It was the second week in a row that two banks failed, and one of those institutions was in Florida while the other was in Washington.
In Crawfordville, Fla., the Florida Office of Financial Regulation seized Wakulla Bank and handed it over to the Federal Deposit Insurance Corp. as receiver.
Wakulla was established in 1974. Employment stood around 135 as of June 30.
Parent Wakulla Bancorp entered a formal agreement with the Federal Reserve Bank of Atlanta on Dec. 22, 2009.
The highest bidder for the failed institution was Centennial Bank, which assumed all of Wakulla’s $386 million in deposits at par. Centennial also acquired Wakulla’s $424 million in assets, though the FDIC agreed to a loss-sharing arrangement on $213 million of the assets. Assets included $81 million in one- to four-unit residential loans, $81 million in commercial mortgages and $67 million in construction-and-development loans.
The FDIC expects to lose $113 million on Wakulla’s failure.
A few hours later, Shoreline Bank was shut down by the Washington Department of Financial Institutions and also handed over to the FDIC — which issued a cease-and-desist order against the bank in December. The 11-year-old institution employed just 31 people at the end of June.

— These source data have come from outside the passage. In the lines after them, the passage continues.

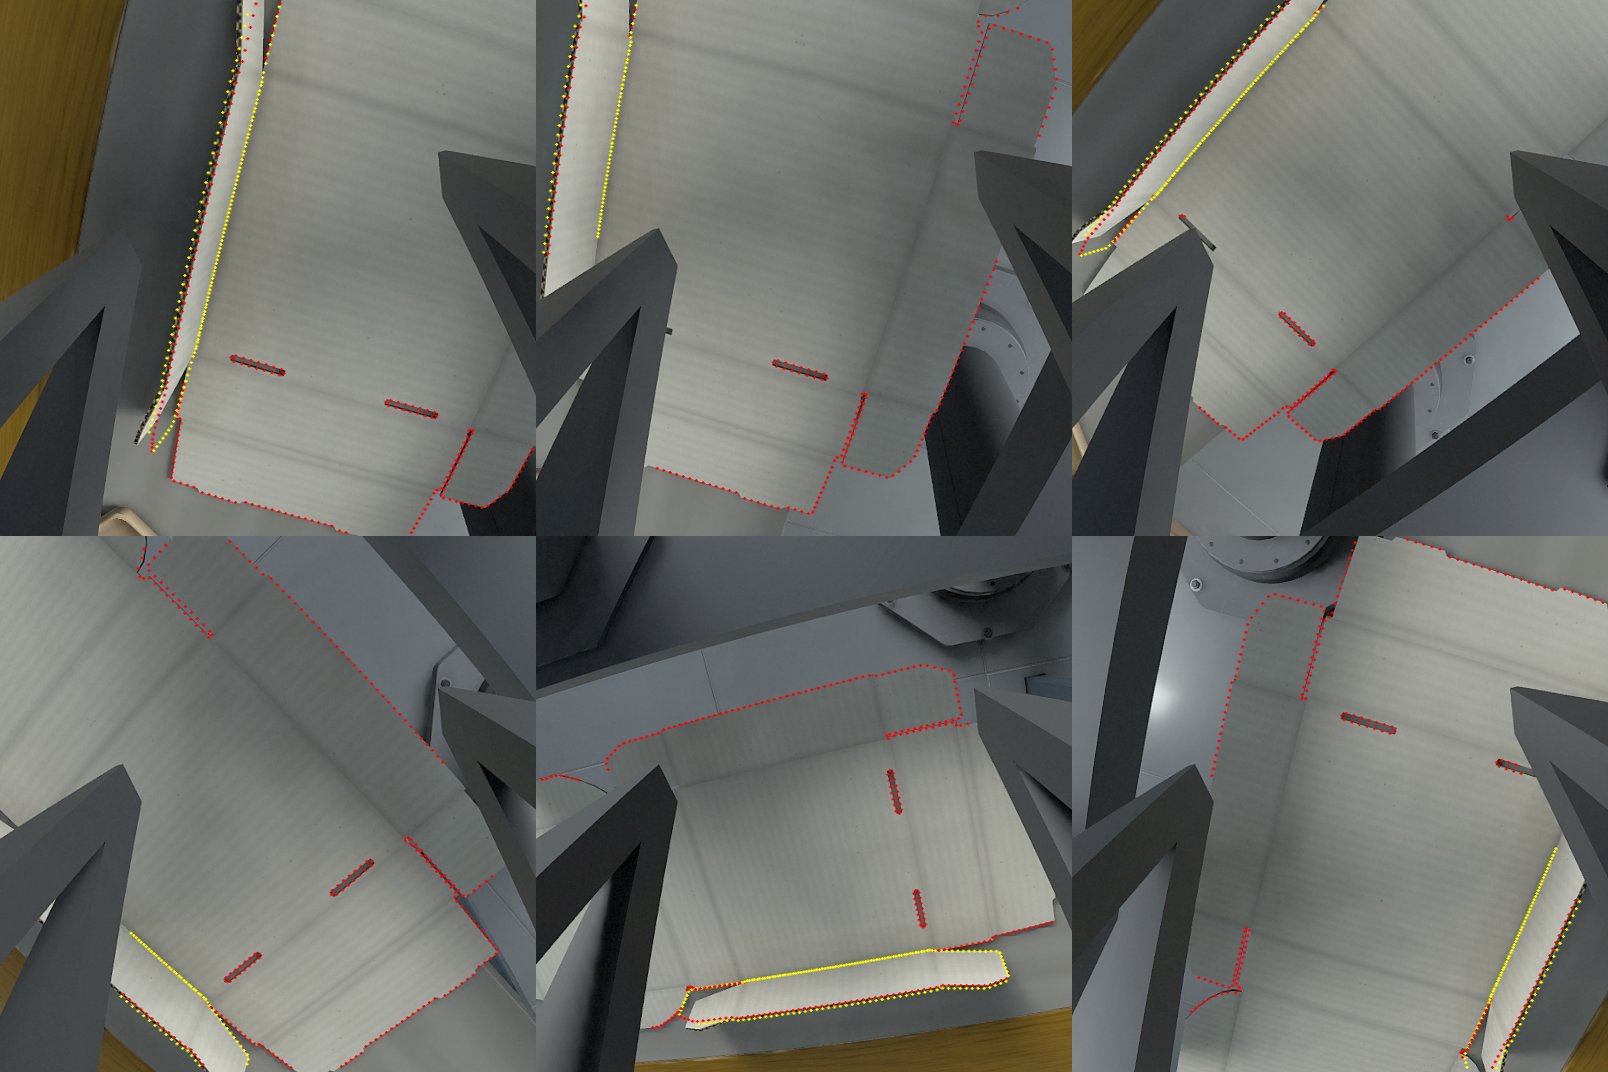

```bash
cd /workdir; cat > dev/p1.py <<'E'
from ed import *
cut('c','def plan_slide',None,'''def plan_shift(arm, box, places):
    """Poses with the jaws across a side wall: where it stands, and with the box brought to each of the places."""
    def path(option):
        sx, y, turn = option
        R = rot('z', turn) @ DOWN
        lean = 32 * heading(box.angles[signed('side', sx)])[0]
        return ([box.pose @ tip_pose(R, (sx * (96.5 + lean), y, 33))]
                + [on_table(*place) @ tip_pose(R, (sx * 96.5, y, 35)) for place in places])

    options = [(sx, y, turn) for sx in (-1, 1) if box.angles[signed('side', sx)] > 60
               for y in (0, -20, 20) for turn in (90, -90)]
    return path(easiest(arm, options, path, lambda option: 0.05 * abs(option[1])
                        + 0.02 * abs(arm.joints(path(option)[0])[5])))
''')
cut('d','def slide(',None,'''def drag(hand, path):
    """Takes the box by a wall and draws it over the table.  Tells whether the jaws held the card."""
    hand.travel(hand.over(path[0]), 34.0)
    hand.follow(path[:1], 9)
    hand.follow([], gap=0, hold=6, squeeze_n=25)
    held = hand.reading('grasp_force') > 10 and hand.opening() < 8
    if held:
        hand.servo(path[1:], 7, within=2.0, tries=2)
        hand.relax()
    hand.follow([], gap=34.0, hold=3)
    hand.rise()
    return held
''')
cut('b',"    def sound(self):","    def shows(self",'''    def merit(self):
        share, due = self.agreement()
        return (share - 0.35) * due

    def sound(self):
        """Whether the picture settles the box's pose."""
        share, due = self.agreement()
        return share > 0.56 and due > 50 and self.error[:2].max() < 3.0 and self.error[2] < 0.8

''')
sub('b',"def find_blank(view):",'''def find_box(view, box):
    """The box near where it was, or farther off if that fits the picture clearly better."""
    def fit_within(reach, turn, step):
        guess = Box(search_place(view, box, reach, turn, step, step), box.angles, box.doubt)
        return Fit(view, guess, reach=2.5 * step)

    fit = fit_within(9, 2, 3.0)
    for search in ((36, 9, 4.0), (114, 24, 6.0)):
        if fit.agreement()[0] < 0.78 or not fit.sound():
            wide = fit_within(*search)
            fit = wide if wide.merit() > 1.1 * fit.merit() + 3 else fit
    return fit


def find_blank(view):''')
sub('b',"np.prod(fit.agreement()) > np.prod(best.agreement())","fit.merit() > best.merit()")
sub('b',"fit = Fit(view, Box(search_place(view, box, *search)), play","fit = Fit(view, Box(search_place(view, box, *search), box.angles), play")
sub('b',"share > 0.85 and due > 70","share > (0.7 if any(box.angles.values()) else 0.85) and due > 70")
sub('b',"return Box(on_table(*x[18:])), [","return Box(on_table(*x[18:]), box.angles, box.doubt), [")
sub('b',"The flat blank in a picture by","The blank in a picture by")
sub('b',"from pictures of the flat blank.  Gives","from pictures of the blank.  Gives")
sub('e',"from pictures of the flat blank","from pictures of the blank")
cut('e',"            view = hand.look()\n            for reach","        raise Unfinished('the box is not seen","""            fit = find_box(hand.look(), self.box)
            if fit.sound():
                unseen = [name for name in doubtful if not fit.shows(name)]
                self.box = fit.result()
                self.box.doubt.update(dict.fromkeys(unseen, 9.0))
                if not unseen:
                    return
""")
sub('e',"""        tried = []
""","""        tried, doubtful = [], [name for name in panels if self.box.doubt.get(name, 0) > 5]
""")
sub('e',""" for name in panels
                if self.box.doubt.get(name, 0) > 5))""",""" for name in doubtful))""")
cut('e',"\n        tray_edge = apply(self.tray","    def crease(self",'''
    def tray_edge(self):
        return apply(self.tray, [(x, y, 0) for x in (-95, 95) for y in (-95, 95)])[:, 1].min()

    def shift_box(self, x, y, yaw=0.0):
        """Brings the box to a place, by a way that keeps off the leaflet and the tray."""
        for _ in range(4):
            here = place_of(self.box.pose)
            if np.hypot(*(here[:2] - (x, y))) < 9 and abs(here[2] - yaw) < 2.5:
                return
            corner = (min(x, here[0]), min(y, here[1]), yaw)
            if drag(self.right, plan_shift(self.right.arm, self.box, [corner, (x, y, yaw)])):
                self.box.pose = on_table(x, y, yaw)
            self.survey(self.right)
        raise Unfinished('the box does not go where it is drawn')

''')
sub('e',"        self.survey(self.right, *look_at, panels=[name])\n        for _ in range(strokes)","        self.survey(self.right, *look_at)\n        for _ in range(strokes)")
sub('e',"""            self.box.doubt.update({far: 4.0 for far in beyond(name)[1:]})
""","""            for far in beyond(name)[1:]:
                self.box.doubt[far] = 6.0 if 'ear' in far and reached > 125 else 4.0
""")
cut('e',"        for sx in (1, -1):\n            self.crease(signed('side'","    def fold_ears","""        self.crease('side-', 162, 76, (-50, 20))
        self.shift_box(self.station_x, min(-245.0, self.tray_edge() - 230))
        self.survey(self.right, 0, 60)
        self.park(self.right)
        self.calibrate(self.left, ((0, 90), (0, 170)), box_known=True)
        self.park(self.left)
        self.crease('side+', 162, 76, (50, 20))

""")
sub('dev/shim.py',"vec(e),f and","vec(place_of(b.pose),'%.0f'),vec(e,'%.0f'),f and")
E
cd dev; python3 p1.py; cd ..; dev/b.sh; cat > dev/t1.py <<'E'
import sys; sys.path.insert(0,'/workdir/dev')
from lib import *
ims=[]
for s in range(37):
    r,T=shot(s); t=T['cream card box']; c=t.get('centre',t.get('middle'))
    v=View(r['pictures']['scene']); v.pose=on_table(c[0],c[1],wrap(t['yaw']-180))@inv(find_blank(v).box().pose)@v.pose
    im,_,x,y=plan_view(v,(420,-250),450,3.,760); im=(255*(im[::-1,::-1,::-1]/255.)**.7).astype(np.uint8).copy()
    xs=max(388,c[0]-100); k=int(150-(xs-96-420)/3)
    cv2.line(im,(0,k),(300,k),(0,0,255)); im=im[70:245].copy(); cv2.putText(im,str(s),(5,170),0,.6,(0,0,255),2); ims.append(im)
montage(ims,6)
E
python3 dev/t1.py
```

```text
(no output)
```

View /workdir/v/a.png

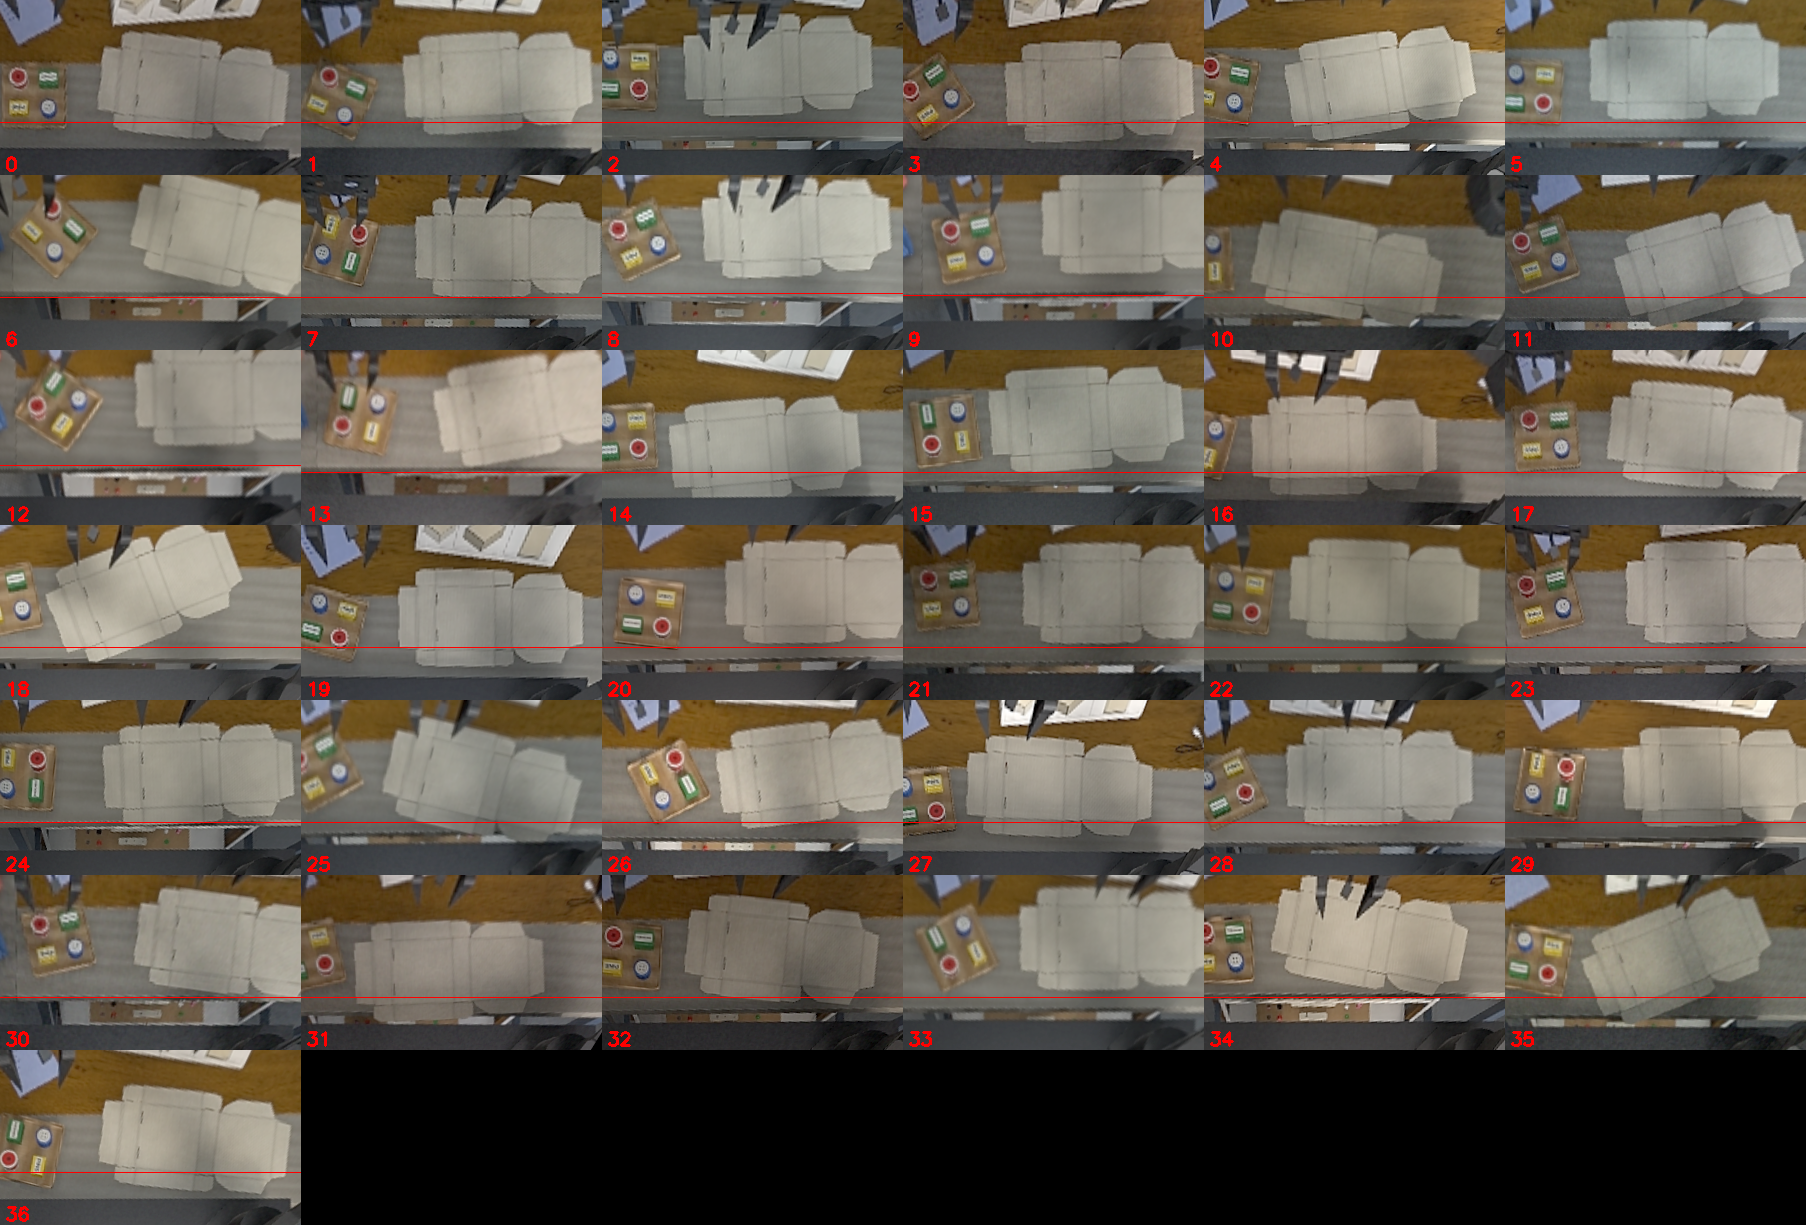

“Shoreline Bank has suffered significant loan losses associated with land development and construction lending,” Brad Williamson, director of the department’s Division of Banks, said in a news release. “The bank’s management was not able to raise sufficient capital to remain viable.”
Williamson called Shoreline “another unfortunate casualty of the extraordinary weakness in the commercial real estate land acquisition and construction lending market.”
The Shoreline, Wash.-based bank’s $100 million in deposits were assumed for an 0.25 percent premium by GBC International Bank. GBC also acquired around $66 million of Shoreline’s $104 million in assets, and the FDIC agreed to share in losses on $49 million of the acquired assets. Assets included $16 million in home loans, $33 million in commercial real estate loans and $29 million in C&D loans.
A week earlier, the Florida Office of Financial Regulation closed the Haven Trust Bank Florida, and the Washington Department of Financial Institutions closed North County Bank. They were also the only two bank failures that day.
The Deposit Insurance Fund is expected to suffer a $41 million setback as a result of Shoreline’s insolvency — the 129th FDIC-insured bank failure this year.
From January through today, 160 mortgage-related closings and failures have been tracked by Mortgage Daily.